Bonsal also rejected the plaintiffs' equal protection arguments. Citing the U.S. Supreme Court's decision in Semler v. Oregon State Board of Dental Examiners, 294 U.S. 608 (1935), which held that the profession of medicine demands "different standards of conduct from those which are traditional in the competition of the marketplace," Bonsal held that the state, in the exercise of its police power, can ban commercial practices in the field of medicine that violate the state's public policy. Based upon the testimony obtained at the state Senate's and attorney general's hearings, the Judge reasoned, the Legislature could well find:
… that the commercial activities of the profit agencies, in making direct referrals to selected medical facilities, were inimical to the public interest and violated the public policy of the state. The legislature could also find a valid distinction between the activities of the profit agencies and the non-profit agencies, so that only the former need be banned.

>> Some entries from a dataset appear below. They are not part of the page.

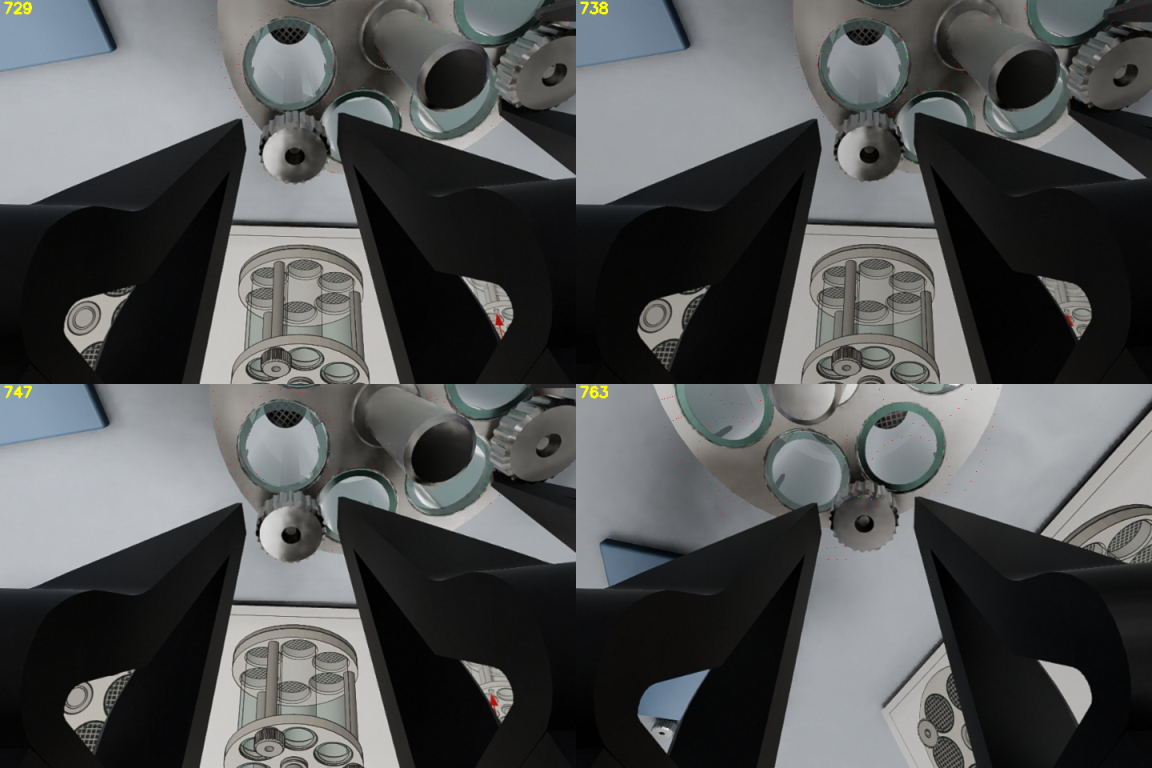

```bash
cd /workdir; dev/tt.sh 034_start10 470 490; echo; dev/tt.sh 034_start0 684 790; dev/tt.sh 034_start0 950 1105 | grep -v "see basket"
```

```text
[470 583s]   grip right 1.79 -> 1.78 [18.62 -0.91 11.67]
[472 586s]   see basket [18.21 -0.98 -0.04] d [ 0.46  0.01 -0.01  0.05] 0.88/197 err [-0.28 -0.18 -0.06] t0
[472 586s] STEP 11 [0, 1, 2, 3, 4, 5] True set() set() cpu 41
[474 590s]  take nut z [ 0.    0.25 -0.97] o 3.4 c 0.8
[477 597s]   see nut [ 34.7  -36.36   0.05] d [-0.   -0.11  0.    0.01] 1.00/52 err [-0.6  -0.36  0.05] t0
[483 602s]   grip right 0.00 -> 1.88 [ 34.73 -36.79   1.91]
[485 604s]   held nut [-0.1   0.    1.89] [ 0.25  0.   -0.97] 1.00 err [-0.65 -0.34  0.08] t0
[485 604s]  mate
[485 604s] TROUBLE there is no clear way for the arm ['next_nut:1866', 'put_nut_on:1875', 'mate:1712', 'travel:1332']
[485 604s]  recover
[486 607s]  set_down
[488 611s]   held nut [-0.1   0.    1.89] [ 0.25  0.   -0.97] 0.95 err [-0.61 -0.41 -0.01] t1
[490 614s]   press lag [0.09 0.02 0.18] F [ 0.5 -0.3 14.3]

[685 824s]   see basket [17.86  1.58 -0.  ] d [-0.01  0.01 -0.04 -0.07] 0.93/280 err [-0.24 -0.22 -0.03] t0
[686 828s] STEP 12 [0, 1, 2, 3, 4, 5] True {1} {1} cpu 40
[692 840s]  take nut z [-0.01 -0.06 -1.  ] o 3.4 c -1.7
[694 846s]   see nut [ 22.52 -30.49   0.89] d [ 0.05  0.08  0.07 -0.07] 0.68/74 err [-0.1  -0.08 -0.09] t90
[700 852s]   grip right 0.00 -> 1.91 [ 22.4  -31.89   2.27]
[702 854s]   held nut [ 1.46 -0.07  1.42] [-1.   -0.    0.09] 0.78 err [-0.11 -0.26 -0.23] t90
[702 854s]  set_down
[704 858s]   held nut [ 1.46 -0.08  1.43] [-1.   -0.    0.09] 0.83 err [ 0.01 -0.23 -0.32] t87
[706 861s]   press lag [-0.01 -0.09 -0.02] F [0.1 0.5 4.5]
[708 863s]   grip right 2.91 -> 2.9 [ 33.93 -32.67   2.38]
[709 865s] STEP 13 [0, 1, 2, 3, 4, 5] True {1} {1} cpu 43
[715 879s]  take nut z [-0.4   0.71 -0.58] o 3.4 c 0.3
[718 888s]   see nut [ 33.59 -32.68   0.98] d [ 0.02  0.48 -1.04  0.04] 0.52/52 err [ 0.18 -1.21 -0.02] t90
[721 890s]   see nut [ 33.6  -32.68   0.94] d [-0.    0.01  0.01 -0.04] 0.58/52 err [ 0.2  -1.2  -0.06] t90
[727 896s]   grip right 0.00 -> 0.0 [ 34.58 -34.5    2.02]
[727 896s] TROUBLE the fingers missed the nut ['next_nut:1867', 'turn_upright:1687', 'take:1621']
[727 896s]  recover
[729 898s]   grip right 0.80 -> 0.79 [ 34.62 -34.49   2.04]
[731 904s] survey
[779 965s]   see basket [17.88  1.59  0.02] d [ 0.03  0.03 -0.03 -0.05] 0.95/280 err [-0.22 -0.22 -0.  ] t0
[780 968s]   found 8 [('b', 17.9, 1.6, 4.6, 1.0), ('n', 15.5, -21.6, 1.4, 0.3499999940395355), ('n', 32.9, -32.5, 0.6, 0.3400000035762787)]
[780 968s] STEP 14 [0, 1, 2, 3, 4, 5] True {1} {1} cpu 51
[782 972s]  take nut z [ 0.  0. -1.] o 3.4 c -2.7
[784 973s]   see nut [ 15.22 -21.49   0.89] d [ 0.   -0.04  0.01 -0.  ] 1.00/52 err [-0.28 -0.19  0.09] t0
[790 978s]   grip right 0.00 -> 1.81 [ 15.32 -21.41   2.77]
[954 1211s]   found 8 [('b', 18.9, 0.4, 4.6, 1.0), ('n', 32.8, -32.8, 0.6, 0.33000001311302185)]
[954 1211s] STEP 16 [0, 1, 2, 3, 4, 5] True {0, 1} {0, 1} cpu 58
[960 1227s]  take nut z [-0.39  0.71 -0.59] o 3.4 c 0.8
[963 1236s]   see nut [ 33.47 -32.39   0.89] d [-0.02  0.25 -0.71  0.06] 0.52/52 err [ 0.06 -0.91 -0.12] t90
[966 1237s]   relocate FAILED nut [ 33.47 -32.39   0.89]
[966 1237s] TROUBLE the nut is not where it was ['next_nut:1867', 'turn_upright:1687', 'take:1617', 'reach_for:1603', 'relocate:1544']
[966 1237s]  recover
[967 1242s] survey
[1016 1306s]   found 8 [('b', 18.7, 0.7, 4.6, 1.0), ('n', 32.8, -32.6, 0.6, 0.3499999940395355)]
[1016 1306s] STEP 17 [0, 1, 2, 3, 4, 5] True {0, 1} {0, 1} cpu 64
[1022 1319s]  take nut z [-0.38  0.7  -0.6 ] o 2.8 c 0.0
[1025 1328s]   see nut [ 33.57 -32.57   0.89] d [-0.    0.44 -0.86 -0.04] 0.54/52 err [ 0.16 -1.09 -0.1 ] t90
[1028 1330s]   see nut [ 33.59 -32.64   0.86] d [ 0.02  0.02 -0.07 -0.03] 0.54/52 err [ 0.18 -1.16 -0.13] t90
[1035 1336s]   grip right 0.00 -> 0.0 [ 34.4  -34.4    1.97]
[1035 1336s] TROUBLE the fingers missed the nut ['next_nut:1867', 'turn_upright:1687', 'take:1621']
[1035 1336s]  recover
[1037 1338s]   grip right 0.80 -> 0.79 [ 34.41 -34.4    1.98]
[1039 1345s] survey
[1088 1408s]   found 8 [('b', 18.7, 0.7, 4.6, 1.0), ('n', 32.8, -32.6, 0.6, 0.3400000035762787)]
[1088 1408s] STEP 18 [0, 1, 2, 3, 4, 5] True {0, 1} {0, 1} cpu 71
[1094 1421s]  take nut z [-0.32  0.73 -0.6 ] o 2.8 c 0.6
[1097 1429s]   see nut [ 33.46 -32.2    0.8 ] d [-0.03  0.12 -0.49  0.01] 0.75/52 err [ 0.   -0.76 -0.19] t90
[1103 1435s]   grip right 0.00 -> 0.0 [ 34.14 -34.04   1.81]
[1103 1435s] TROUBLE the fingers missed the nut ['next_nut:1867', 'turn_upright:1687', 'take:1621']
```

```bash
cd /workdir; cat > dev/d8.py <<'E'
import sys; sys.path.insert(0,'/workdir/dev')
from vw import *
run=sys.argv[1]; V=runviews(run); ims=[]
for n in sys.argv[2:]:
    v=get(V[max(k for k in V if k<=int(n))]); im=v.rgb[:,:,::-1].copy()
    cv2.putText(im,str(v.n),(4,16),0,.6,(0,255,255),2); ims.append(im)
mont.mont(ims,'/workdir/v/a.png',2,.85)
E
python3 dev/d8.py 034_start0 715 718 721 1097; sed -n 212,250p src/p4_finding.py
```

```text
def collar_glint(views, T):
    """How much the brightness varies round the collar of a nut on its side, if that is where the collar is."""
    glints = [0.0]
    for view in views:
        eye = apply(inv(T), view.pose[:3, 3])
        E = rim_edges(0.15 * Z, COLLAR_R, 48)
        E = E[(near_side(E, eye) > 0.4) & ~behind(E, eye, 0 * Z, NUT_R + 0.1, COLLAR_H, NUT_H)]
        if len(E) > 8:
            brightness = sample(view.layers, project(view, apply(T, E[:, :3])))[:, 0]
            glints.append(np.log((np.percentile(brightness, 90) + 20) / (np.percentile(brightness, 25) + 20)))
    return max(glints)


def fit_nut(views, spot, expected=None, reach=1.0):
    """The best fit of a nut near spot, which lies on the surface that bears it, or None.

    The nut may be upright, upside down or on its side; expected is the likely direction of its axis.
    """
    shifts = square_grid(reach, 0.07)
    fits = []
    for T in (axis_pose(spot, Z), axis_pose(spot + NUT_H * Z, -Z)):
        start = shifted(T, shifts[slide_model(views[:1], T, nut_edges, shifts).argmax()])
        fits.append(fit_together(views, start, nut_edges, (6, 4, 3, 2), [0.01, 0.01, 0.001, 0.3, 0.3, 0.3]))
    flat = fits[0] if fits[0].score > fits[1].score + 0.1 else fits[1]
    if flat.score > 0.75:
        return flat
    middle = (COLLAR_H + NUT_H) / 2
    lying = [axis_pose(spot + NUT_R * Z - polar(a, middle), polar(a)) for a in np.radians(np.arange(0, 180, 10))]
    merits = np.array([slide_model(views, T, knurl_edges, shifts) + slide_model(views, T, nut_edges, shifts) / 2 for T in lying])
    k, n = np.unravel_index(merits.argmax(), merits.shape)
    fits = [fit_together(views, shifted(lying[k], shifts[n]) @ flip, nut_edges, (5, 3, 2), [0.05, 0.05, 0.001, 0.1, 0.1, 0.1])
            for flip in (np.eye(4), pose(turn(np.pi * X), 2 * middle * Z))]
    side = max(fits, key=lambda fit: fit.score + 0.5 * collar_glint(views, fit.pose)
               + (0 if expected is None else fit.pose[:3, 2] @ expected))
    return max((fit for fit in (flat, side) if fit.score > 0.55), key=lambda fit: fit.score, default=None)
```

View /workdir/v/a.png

He therefore concluded that the statute's distinction between non-profit and for-profit operations was rationally related to a legitimate state end.
Conclusion
In recent decades, market forces have greatly changed the way that health care is delivered in New York and the rest of the nation. There is a certain quaintness in encountering past legislative and judicial expressions of concern about freeing the profession of medicine "to as great an extent as possible, from all taints of commercialism," Williamson v. Lee Optical of Oklahoma, 348 U.S. 483, 291 (1955) and to the deference once given to nonprofits over for-profits. The fact is that, in today's world, non-profit health care providers operate in much the same way as their for-profit counterparts. Innovative approaches to the delivery of medical care continue to come from both sectors, and continue to improve the quality and cost-effectiveness of health care services.
Although PHL Article 45 and §2801 were intended to address particular abuses that occurred some 50 years ago, they nonetheless remain in effect, and have the potential to derail what might otherwise appear to be a reasonable business model. When advising clients on any arrangements involving the referral of patients, it is incumbent upon lawyers to be familiar with this law, the federal Anti-Kickback Statute 42 U.S.C. §1320a-7b(b), the Stark Anti-Referral Law 42 U.S.C. §1395nn, and all other federal and state laws and regulations that relate to such referrals.
Francis J. Serbaroli is a shareholder in Greenberg Traurig and the former vice chair of The New York State Public Health Council.